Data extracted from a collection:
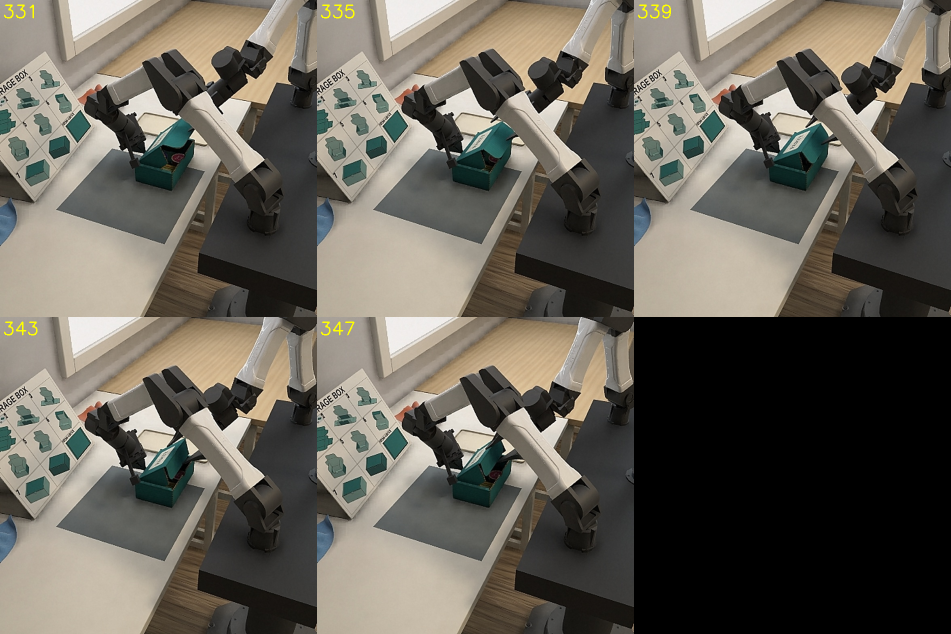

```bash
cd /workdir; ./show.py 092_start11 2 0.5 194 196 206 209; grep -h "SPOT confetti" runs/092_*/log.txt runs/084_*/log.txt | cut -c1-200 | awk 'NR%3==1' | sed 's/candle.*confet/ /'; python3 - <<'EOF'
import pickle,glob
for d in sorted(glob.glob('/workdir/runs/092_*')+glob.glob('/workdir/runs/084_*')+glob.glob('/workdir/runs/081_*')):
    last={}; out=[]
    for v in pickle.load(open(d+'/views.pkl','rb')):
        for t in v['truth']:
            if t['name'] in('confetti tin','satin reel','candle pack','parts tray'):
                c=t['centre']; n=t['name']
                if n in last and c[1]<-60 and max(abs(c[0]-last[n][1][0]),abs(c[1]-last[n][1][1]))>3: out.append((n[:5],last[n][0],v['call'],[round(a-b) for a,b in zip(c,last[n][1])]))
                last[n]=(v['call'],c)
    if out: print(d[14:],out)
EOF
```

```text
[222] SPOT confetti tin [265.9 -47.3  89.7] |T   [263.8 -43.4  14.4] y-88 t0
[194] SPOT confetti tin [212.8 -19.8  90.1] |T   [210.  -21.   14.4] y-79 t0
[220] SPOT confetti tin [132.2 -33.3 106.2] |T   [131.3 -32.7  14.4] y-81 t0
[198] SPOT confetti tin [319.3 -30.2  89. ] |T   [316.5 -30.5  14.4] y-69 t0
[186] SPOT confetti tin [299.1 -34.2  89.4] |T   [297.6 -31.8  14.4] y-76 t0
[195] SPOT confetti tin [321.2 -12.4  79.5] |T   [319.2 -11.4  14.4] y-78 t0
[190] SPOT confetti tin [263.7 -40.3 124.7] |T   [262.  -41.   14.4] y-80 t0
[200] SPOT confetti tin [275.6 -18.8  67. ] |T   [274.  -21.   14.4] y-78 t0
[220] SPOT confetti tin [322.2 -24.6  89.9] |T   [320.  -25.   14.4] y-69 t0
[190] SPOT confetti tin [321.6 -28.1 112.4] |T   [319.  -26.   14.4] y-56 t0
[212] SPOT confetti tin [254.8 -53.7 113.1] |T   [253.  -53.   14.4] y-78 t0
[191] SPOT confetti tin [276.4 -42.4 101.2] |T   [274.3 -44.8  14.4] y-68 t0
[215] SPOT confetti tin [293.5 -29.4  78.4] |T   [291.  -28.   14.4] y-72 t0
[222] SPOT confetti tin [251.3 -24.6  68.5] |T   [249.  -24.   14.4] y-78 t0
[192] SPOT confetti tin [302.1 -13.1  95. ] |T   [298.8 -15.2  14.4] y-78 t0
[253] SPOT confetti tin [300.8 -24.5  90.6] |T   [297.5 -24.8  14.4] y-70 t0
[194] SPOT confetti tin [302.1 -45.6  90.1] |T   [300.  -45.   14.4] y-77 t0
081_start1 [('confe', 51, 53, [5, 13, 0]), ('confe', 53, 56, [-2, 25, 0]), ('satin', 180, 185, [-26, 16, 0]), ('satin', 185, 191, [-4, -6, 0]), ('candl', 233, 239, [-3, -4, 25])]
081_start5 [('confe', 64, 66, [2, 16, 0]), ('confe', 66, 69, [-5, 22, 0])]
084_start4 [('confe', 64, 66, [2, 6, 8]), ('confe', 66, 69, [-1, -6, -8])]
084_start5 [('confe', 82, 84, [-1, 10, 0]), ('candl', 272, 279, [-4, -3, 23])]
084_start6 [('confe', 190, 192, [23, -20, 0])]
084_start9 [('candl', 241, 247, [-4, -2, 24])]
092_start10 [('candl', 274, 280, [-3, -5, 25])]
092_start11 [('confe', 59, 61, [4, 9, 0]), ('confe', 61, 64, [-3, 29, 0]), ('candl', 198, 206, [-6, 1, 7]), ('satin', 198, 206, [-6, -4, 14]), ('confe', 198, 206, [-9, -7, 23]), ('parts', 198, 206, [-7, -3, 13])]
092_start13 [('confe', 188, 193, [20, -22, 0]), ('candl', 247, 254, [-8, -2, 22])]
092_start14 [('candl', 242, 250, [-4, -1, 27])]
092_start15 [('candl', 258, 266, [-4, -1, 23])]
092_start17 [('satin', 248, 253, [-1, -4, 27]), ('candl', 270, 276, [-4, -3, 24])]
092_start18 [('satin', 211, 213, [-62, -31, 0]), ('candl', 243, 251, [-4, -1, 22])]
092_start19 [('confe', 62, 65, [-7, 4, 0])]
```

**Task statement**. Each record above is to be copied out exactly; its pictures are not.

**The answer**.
```bash
cd /workdir; ./show.py 092_start11 2 0.5 194 196 206 209; grep -h "SPOT confetti" runs/092_*/log.txt runs/084_*/log.txt | cut -c1-200 | awk 'NR%3==1' | sed 's/candle.*confet/ /'; python3 - <<'EOF'
import pickle,glob
for d in sorted(glob.glob('/workdir/runs/092_*')+glob.glob('/workdir/runs/084_*')+glob.glob('/workdir/runs/081_*')):
    last={}; out=[]
    for v in pickle.load(open(d+'/views.pkl','rb')):
        for t in v['truth']:
            if t['name'] in('confetti tin','satin reel','candle pack','parts tray'):
                c=t['centre']; n=t['name']
                if n in last and c[1]<-60 and max(abs(c[0]-last[n][1][0]),abs(c[1]-last[n][1][1]))>3: out.append((n[:5],last[n][0],v['call'],[round(a-b) for a,b in zip(c,last[n][1])]))
                last[n]=(v['call'],c)
    if out: print(d[14:],out)
EOF
```

```text
[222] SPOT confetti tin [265.9 -47.3  89.7] |T   [263.8 -43.4  14.4] y-88 t0
[194] SPOT confetti tin [212.8 -19.8  90.1] |T   [210.  -21.   14.4] y-79 t0
[220] SPOT confetti tin [132.2 -33.3 106.2] |T   [131.3 -32.7  14.4] y-81 t0
[198] SPOT confetti tin [319.3 -30.2  89. ] |T   [316.5 -30.5  14.4] y-69 t0
[186] SPOT confetti tin [299.1 -34.2  89.4] |T   [297.6 -31.8  14.4] y-76 t0
[195] SPOT confetti tin [321.2 -12.4  79.5] |T   [319.2 -11.4  14.4] y-78 t0
[190] SPOT confetti tin [263.7 -40.3 124.7] |T   [262.  -41.   14.4] y-80 t0
[200] SPOT confetti tin [275.6 -18.8  67. ] |T   [274.  -21.   14.4] y-78 t0
[220] SPOT confetti tin [322.2 -24.6  89.9] |T   [320.  -25.   14.4] y-69 t0
[190] SPOT confetti tin [321.6 -28.1 112.4] |T   [319.  -26.   14.4] y-56 t0
[212] SPOT confetti tin [254.8 -53.7 113.1] |T   [253.  -53.   14.4] y-78 t0
[191] SPOT confetti tin [276.4 -42.4 101.2] |T   [274.3 -44.8  14.4] y-68 t0
[215] SPOT confetti tin [293.5 -29.4  78.4] |T   [291.  -28.   14.4] y-72 t0
[222] SPOT confetti tin [251.3 -24.6  68.5] |T   [249.  -24.   14.4] y-78 t0
[192] SPOT confetti tin [302.1 -13.1  95. ] |T   [298.8 -15.2  14.4] y-78 t0
[253] SPOT confetti tin [300.8 -24.5  90.6] |T   [297.5 -24.8  14.4] y-70 t0
[194] SPOT confetti tin [302.1 -45.6  90.1] |T   [300.  -45.   14.4] y-77 t0
081_start1 [('confe', 51, 53, [5, 13, 0]), ('confe', 53, 56, [-2, 25, 0]), ('satin', 180, 185, [-26, 16, 0]), ('satin', 185, 191, [-4, -6, 0]), ('candl', 233, 239, [-3, -4, 25])]
081_start5 [('confe', 64, 66, [2, 16, 0]), ('confe', 66, 69, [-5, 22, 0])]
084_start4 [('confe', 64, 66, [2, 6, 8]), ('confe', 66, 69, [-1, -6, -8])]
084_start5 [('confe', 82, 84, [-1, 10, 0]), ('candl', 272, 279, [-4, -3, 23])]
084_start6 [('confe', 190, 192, [23, -20, 0])]
084_start9 [('candl', 241, 247, [-4, -2, 24])]
092_start10 [('candl', 274, 280, [-3, -5, 25])]
092_start11 [('confe', 59, 61, [4, 9, 0]), ('confe', 61, 64, [-3, 29, 0]), ('candl', 198, 206, [-6, 1, 7]), ('satin', 198, 206, [-6, -4, 14]), ('confe', 198, 206, [-9, -7, 23]), ('parts', 198, 206, [-7, -3, 13])]
092_start13 [('confe', 188, 193, [20, -22, 0]), ('candl', 247, 254, [-8, -2, 22])]
092_start14 [('candl', 242, 250, [-4, -1, 27])]
092_start15 [('candl', 258, 266, [-4, -1, 23])]
092_start17 [('satin', 248, 253, [-1, -4, 27]), ('candl', 270, 276, [-4, -3, 24])]
092_start18 [('satin', 211, 213, [-62, -31, 0]), ('candl', 243, 251, [-4, -1, 22])]
092_start19 [('confe', 62, 65, [-7, 4, 0])]
```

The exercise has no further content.